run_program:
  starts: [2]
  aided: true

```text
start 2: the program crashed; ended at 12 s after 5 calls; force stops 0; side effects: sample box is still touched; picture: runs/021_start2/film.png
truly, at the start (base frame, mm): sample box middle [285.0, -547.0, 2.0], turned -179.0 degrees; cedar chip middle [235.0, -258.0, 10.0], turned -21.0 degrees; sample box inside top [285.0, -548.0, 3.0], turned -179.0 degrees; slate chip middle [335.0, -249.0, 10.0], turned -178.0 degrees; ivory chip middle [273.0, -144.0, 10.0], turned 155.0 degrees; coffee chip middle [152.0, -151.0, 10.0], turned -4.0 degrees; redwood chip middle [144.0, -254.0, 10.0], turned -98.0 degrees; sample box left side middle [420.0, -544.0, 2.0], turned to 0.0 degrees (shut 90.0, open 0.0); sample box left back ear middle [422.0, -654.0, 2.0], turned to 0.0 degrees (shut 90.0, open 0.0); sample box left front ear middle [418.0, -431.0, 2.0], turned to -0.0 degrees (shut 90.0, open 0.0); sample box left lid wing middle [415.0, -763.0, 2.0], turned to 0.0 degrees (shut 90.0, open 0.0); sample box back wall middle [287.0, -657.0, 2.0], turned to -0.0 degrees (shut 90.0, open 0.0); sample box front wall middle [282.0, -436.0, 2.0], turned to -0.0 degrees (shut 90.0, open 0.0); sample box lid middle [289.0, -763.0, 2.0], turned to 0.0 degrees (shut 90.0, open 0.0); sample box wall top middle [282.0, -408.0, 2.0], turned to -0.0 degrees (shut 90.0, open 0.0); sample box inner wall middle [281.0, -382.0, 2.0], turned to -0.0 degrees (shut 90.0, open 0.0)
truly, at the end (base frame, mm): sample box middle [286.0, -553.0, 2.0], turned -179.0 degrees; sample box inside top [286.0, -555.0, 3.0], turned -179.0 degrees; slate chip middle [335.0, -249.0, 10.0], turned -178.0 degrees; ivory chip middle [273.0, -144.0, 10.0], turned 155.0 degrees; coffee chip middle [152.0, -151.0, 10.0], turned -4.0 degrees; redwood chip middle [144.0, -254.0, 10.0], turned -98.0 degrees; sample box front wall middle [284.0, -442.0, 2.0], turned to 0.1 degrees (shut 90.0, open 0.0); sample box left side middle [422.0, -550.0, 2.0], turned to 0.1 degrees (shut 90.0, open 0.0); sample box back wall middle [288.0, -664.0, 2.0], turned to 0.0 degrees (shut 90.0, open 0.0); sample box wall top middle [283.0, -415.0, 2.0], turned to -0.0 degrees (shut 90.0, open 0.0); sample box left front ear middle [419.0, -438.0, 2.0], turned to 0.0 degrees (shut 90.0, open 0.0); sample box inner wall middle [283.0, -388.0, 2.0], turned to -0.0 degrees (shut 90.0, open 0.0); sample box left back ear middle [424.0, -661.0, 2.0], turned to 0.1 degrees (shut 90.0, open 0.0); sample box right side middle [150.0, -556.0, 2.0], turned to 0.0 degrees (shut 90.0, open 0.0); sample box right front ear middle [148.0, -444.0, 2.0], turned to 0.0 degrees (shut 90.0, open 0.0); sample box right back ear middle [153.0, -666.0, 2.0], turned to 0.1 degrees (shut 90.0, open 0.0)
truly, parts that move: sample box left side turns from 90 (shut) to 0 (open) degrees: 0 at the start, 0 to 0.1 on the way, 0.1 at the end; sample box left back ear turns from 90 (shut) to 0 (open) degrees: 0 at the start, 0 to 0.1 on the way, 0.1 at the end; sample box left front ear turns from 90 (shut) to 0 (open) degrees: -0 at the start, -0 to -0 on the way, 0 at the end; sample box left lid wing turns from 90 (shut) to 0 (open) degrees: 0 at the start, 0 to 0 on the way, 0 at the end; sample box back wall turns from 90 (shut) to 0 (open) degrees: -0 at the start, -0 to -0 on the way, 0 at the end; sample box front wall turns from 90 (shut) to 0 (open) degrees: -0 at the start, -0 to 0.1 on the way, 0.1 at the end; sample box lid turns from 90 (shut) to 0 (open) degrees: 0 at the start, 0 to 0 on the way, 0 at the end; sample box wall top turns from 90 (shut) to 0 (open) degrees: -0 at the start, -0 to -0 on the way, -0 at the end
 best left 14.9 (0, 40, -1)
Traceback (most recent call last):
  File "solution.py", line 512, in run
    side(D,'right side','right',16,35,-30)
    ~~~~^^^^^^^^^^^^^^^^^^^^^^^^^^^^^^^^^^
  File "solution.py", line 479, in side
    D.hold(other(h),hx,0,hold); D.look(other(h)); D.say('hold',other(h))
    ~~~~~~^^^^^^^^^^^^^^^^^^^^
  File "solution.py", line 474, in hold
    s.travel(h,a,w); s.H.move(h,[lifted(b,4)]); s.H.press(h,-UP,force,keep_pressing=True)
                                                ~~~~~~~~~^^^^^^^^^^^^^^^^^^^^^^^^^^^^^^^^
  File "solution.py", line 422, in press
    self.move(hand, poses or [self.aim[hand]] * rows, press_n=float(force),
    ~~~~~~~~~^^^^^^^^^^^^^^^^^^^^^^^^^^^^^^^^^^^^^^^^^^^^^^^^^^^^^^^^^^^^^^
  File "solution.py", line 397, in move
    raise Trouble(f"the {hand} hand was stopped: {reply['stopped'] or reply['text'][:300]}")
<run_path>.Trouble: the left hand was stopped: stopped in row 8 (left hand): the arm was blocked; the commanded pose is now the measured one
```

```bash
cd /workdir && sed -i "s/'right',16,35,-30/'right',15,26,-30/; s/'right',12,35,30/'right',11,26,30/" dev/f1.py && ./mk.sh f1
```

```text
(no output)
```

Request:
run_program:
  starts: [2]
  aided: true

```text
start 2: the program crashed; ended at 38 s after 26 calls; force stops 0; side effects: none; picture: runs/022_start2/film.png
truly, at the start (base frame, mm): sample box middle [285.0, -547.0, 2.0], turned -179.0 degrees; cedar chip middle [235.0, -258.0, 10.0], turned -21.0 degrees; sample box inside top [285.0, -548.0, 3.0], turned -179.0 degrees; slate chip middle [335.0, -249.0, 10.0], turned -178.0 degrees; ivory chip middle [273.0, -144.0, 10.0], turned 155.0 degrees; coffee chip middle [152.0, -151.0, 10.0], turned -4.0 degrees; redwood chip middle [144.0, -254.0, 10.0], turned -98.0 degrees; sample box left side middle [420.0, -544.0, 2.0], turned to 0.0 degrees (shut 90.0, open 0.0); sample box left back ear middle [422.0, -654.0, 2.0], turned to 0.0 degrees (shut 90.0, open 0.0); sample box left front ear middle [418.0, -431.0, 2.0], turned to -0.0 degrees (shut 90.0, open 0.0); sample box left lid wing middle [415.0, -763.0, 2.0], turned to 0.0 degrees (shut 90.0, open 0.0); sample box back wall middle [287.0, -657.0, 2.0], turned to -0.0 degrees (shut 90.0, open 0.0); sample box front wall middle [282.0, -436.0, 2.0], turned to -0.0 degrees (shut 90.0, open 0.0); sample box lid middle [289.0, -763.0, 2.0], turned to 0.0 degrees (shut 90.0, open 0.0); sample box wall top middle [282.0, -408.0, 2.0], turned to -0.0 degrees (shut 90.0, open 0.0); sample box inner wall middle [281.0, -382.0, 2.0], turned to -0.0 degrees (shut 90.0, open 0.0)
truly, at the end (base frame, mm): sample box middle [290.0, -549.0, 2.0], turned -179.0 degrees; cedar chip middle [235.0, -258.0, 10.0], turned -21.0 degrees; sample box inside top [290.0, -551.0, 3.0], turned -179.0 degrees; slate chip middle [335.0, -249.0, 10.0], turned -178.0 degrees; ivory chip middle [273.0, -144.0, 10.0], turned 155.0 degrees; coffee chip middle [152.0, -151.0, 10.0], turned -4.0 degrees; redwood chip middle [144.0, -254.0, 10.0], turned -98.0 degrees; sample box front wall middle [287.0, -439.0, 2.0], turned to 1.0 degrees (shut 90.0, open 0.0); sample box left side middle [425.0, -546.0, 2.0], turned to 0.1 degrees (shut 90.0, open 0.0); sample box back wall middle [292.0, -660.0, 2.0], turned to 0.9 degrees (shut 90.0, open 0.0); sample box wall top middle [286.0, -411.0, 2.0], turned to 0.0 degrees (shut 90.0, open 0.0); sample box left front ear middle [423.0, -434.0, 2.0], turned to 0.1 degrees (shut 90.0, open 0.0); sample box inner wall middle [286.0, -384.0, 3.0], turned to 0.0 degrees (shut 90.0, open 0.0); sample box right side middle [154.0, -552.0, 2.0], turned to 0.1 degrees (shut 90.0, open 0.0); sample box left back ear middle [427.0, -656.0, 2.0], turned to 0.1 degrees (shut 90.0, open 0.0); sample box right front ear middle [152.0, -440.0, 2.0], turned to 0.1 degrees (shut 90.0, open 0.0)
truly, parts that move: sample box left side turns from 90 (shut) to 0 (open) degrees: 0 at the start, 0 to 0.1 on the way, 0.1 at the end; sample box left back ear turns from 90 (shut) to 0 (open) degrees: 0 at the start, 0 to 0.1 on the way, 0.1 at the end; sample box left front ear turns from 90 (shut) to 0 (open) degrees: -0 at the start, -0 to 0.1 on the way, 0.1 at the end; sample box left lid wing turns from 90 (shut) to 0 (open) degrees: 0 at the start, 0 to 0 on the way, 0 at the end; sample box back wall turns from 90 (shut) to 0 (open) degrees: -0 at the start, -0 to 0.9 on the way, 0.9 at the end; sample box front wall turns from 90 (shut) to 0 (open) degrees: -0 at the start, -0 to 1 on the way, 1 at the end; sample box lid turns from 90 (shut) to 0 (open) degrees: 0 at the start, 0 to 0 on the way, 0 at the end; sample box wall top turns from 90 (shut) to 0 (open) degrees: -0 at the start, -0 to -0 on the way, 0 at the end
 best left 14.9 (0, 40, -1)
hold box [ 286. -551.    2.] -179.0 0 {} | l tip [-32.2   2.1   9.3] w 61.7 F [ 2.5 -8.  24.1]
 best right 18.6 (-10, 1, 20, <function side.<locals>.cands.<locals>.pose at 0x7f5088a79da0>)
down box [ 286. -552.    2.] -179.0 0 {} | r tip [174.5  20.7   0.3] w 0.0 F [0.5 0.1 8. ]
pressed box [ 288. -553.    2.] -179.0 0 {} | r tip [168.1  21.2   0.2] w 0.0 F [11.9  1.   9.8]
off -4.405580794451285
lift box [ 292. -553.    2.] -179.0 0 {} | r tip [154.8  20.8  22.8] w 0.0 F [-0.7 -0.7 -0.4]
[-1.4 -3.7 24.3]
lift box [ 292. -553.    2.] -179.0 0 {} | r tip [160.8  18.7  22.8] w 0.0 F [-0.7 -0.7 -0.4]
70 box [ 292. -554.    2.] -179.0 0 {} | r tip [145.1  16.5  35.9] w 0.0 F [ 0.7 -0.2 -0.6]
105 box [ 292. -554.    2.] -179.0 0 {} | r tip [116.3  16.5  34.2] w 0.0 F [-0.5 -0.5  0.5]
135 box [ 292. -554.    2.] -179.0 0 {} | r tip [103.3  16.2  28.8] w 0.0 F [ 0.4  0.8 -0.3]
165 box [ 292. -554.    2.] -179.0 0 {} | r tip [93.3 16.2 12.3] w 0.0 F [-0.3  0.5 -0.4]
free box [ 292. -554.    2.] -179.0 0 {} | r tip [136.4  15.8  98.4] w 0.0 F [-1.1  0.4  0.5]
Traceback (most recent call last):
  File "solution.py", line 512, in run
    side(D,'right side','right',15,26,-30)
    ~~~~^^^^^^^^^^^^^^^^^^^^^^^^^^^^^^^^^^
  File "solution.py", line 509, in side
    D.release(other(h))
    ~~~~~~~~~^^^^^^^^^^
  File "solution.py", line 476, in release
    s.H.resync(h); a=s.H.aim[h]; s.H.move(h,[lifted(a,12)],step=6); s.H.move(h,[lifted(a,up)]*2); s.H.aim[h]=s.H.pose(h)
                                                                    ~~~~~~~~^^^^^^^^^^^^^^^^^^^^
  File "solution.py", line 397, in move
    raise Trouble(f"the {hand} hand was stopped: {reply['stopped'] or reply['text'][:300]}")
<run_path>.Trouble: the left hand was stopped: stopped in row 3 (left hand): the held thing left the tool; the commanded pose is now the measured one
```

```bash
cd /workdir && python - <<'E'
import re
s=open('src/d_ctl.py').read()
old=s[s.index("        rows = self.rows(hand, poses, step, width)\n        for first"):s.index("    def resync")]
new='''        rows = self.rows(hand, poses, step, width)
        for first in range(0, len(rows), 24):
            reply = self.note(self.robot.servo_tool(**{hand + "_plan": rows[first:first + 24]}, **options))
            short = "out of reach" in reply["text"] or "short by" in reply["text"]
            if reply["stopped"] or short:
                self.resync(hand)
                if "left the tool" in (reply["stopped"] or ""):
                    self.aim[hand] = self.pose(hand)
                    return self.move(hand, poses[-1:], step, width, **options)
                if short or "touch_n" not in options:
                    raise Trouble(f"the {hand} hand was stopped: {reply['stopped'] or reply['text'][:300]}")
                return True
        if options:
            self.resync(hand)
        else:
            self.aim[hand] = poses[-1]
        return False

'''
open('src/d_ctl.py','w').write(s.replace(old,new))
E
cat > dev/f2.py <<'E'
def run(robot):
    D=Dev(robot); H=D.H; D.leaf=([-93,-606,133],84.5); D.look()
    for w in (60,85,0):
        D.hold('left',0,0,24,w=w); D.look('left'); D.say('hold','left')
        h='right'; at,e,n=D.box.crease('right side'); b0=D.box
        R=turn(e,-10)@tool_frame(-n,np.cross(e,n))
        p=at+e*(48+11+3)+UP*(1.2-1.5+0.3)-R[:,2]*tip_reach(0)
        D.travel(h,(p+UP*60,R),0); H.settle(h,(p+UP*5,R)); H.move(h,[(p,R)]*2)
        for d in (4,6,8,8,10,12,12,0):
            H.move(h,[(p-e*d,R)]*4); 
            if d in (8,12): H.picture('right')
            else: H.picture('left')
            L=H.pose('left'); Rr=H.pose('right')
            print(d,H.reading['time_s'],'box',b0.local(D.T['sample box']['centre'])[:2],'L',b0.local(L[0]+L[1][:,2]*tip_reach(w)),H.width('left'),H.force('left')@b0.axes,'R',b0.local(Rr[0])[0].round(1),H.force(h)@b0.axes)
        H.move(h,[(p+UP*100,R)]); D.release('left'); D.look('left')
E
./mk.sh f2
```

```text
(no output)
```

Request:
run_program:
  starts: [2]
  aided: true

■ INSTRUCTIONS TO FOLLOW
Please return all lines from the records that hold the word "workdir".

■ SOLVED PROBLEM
cd /workdir && sed -i "s/'right',16,35,-30/'right',15,26,-30/; s/'right',12,35,30/'right',11,26,30/" dev/f1.py && ./mk.sh f1
cd /workdir && python - <<'E'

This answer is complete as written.